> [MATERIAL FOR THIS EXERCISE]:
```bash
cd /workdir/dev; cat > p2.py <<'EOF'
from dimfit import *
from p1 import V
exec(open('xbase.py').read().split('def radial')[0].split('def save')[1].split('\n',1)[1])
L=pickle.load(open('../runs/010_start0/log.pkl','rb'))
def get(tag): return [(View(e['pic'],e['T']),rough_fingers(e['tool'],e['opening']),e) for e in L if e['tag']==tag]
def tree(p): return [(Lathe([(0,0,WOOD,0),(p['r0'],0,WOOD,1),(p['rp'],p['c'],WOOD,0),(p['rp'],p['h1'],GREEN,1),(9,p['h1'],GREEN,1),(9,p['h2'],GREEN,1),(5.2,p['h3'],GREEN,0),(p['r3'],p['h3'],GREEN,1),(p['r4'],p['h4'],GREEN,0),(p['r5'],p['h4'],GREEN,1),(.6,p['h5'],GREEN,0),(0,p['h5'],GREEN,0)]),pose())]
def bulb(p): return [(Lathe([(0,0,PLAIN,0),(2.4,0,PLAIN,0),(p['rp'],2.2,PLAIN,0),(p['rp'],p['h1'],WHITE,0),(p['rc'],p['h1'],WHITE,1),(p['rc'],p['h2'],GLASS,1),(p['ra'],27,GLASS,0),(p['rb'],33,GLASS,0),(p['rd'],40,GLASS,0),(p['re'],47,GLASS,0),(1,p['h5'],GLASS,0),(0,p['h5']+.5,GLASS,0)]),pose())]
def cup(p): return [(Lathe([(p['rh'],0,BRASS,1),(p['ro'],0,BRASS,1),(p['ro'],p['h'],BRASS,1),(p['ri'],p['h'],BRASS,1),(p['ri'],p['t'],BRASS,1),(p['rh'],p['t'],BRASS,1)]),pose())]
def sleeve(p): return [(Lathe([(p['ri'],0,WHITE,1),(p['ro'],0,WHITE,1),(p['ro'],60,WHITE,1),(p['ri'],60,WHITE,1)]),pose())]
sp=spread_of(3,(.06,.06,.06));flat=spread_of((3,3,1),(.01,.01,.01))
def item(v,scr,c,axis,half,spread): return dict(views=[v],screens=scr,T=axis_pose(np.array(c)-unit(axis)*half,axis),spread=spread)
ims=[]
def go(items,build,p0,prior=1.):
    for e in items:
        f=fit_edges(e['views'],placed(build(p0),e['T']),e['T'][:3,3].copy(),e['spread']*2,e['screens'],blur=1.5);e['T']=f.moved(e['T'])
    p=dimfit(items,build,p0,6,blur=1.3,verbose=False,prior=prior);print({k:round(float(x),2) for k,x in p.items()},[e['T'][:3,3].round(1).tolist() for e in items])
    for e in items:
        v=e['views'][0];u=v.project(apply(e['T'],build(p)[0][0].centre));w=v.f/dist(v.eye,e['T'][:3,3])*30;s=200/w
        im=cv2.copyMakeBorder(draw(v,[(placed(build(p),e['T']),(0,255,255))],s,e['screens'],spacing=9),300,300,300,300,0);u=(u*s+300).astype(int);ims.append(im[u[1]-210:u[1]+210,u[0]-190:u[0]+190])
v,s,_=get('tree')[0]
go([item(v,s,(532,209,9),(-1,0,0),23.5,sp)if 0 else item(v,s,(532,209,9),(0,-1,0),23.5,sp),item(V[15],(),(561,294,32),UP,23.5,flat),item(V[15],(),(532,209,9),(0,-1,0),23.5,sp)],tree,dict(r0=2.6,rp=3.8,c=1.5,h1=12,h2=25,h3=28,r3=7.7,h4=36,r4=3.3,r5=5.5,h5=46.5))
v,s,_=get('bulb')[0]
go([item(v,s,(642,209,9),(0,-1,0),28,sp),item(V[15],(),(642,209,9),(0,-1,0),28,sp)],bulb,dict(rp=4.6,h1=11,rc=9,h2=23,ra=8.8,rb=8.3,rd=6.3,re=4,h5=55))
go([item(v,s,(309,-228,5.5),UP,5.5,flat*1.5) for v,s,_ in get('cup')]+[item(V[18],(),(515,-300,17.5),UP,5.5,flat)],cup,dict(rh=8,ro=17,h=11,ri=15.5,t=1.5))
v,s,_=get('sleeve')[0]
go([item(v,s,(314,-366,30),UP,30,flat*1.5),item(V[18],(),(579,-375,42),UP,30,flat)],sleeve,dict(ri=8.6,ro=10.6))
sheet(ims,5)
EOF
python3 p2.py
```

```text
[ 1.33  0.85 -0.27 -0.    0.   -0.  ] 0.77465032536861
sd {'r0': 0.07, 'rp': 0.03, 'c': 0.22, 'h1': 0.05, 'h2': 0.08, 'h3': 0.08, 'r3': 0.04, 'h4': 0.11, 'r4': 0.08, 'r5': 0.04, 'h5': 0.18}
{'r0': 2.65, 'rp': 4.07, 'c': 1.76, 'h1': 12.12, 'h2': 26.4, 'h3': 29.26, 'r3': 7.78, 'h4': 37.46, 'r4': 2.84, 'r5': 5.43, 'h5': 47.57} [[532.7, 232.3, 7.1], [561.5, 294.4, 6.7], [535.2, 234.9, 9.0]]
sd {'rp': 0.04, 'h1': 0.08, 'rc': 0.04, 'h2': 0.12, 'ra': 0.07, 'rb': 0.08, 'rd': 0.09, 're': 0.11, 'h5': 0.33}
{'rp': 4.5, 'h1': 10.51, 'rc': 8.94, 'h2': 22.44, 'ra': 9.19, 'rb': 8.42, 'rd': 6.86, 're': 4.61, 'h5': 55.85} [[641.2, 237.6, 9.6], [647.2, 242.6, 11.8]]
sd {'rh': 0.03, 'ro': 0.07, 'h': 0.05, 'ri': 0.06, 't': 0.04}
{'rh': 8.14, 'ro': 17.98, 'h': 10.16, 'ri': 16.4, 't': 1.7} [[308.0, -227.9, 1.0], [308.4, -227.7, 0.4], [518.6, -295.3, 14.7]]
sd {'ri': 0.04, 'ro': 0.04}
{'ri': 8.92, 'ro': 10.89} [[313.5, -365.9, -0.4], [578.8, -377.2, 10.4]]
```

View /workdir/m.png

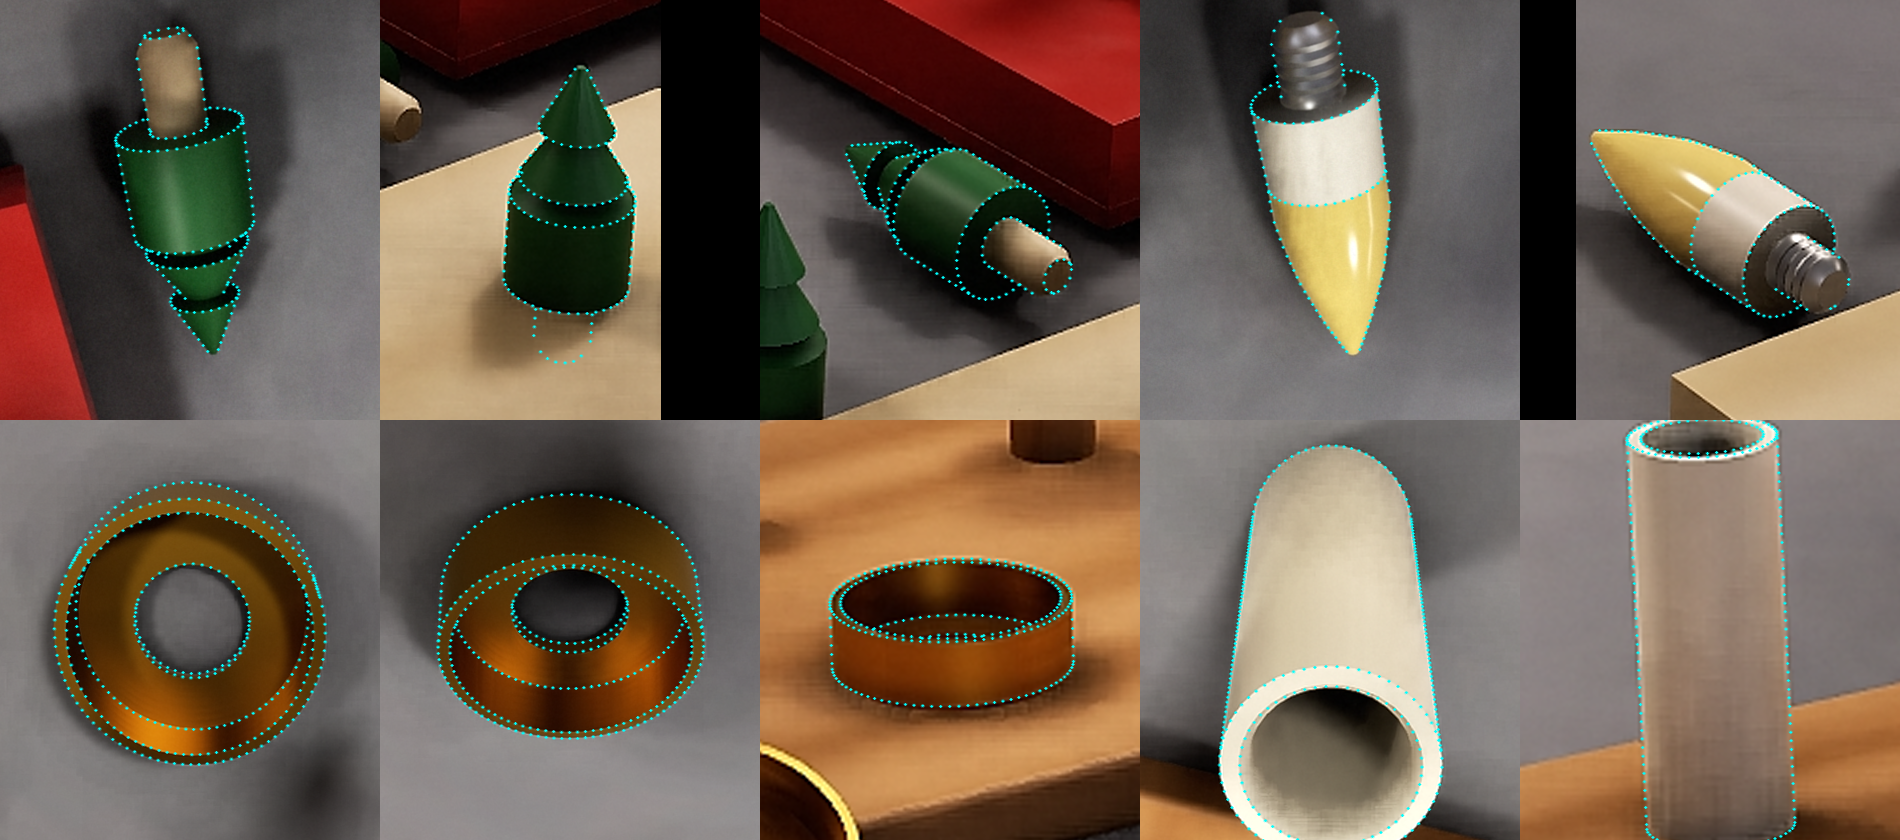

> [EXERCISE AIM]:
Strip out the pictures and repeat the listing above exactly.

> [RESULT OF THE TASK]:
```bash
cd /workdir/dev; cat > p2.py <<'EOF'
from dimfit import *
from p1 import V
exec(open('xbase.py').read().split('def radial')[0].split('def save')[1].split('\n',1)[1])
L=pickle.load(open('../runs/010_start0/log.pkl','rb'))
def get(tag): return [(View(e['pic'],e['T']),rough_fingers(e['tool'],e['opening']),e) for e in L if e['tag']==tag]
def tree(p): return [(Lathe([(0,0,WOOD,0),(p['r0'],0,WOOD,1),(p['rp'],p['c'],WOOD,0),(p['rp'],p['h1'],GREEN,1),(9,p['h1'],GREEN,1),(9,p['h2'],GREEN,1),(5.2,p['h3'],GREEN,0),(p['r3'],p['h3'],GREEN,1),(p['r4'],p['h4'],GREEN,0),(p['r5'],p['h4'],GREEN,1),(.6,p['h5'],GREEN,0),(0,p['h5'],GREEN,0)]),pose())]
def bulb(p): return [(Lathe([(0,0,PLAIN,0),(2.4,0,PLAIN,0),(p['rp'],2.2,PLAIN,0),(p['rp'],p['h1'],WHITE,0),(p['rc'],p['h1'],WHITE,1),(p['rc'],p['h2'],GLASS,1),(p['ra'],27,GLASS,0),(p['rb'],33,GLASS,0),(p['rd'],40,GLASS,0),(p['re'],47,GLASS,0),(1,p['h5'],GLASS,0),(0,p['h5']+.5,GLASS,0)]),pose())]
def cup(p): return [(Lathe([(p['rh'],0,BRASS,1),(p['ro'],0,BRASS,1),(p['ro'],p['h'],BRASS,1),(p['ri'],p['h'],BRASS,1),(p['ri'],p['t'],BRASS,1),(p['rh'],p['t'],BRASS,1)]),pose())]
def sleeve(p): return [(Lathe([(p['ri'],0,WHITE,1),(p['ro'],0,WHITE,1),(p['ro'],60,WHITE,1),(p['ri'],60,WHITE,1)]),pose())]
sp=spread_of(3,(.06,.06,.06));flat=spread_of((3,3,1),(.01,.01,.01))
def item(v,scr,c,axis,half,spread): return dict(views=[v],screens=scr,T=axis_pose(np.array(c)-unit(axis)*half,axis),spread=spread)
ims=[]
def go(items,build,p0,prior=1.):
    for e in items:
        f=fit_edges(e['views'],placed(build(p0),e['T']),e['T'][:3,3].copy(),e['spread']*2,e['screens'],blur=1.5);e['T']=f.moved(e['T'])
    p=dimfit(items,build,p0,6,blur=1.3,verbose=False,prior=prior);print({k:round(float(x),2) for k,x in p.items()},[e['T'][:3,3].round(1).tolist() for e in items])
    for e in items:
        v=e['views'][0];u=v.project(apply(e['T'],build(p)[0][0].centre));w=v.f/dist(v.eye,e['T'][:3,3])*30;s=200/w
        im=cv2.copyMakeBorder(draw(v,[(placed(build(p),e['T']),(0,255,255))],s,e['screens'],spacing=9),300,300,300,300,0);u=(u*s+300).astype(int);ims.append(im[u[1]-210:u[1]+210,u[0]-190:u[0]+190])
v,s,_=get('tree')[0]
go([item(v,s,(532,209,9),(-1,0,0),23.5,sp)if 0 else item(v,s,(532,209,9),(0,-1,0),23.5,sp),item(V[15],(),(561,294,32),UP,23.5,flat),item(V[15],(),(532,209,9),(0,-1,0),23.5,sp)],tree,dict(r0=2.6,rp=3.8,c=1.5,h1=12,h2=25,h3=28,r3=7.7,h4=36,r4=3.3,r5=5.5,h5=46.5))
v,s,_=get('bulb')[0]
go([item(v,s,(642,209,9),(0,-1,0),28,sp),item(V[15],(),(642,209,9),(0,-1,0),28,sp)],bulb,dict(rp=4.6,h1=11,rc=9,h2=23,ra=8.8,rb=8.3,rd=6.3,re=4,h5=55))
go([item(v,s,(309,-228,5.5),UP,5.5,flat*1.5) for v,s,_ in get('cup')]+[item(V[18],(),(515,-300,17.5),UP,5.5,flat)],cup,dict(rh=8,ro=17,h=11,ri=15.5,t=1.5))
v,s,_=get('sleeve')[0]
go([item(v,s,(314,-366,30),UP,30,flat*1.5),item(V[18],(),(579,-375,42),UP,30,flat)],sleeve,dict(ri=8.6,ro=10.6))
sheet(ims,5)
EOF
python3 p2.py
```

```text
[ 1.33  0.85 -0.27 -0.    0.   -0.  ] 0.77465032536861
sd {'r0': 0.07, 'rp': 0.03, 'c': 0.22, 'h1': 0.05, 'h2': 0.08, 'h3': 0.08, 'r3': 0.04, 'h4': 0.11, 'r4': 0.08, 'r5': 0.04, 'h5': 0.18}
{'r0': 2.65, 'rp': 4.07, 'c': 1.76, 'h1': 12.12, 'h2': 26.4, 'h3': 29.26, 'r3': 7.78, 'h4': 37.46, 'r4': 2.84, 'r5': 5.43, 'h5': 47.57} [[532.7, 232.3, 7.1], [561.5, 294.4, 6.7], [535.2, 234.9, 9.0]]
sd {'rp': 0.04, 'h1': 0.08, 'rc': 0.04, 'h2': 0.12, 'ra': 0.07, 'rb': 0.08, 'rd': 0.09, 're': 0.11, 'h5': 0.33}
{'rp': 4.5, 'h1': 10.51, 'rc': 8.94, 'h2': 22.44, 'ra': 9.19, 'rb': 8.42, 'rd': 6.86, 're': 4.61, 'h5': 55.85} [[641.2, 237.6, 9.6], [647.2, 242.6, 11.8]]
sd {'rh': 0.03, 'ro': 0.07, 'h': 0.05, 'ri': 0.06, 't': 0.04}
{'rh': 8.14, 'ro': 17.98, 'h': 10.16, 'ri': 16.4, 't': 1.7} [[308.0, -227.9, 1.0], [308.4, -227.7, 0.4], [518.6, -295.3, 14.7]]
sd {'ri': 0.04, 'ro': 0.04}
{'ri': 8.92, 'ro': 10.89} [[313.5, -365.9, -0.4], [578.8, -377.2, 10.4]]
```

View /workdir/m.png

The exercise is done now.